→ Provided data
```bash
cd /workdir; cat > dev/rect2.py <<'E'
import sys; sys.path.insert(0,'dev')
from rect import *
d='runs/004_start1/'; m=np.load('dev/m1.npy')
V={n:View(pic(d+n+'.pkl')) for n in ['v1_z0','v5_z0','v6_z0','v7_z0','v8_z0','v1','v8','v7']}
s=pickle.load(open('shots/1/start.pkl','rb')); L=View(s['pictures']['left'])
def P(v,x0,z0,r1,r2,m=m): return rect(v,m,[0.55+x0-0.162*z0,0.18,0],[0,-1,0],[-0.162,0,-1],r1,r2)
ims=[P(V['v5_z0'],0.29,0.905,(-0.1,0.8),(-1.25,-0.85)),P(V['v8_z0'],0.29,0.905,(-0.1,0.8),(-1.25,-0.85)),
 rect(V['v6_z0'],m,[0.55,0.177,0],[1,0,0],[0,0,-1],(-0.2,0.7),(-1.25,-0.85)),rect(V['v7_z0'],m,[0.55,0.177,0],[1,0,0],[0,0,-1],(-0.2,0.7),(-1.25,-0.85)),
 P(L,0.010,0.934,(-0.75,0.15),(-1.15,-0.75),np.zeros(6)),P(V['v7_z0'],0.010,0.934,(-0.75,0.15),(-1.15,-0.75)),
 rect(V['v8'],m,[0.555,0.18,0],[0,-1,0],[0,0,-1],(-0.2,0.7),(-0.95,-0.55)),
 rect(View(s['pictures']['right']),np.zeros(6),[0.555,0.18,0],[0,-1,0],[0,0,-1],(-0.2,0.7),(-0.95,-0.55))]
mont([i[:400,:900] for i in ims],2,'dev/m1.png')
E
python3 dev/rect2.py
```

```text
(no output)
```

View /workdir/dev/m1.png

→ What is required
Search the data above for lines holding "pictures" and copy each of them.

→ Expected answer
s=pickle.load(open('shots/1/start.pkl','rb')); L=View(s['pictures']['left'])
 rect(View(s['pictures']['right']),np.zeros(6),[0.555,0.18,0],[0,-1,0],[0,0,-1],(-0.2,0.7),(-0.95,-0.55))]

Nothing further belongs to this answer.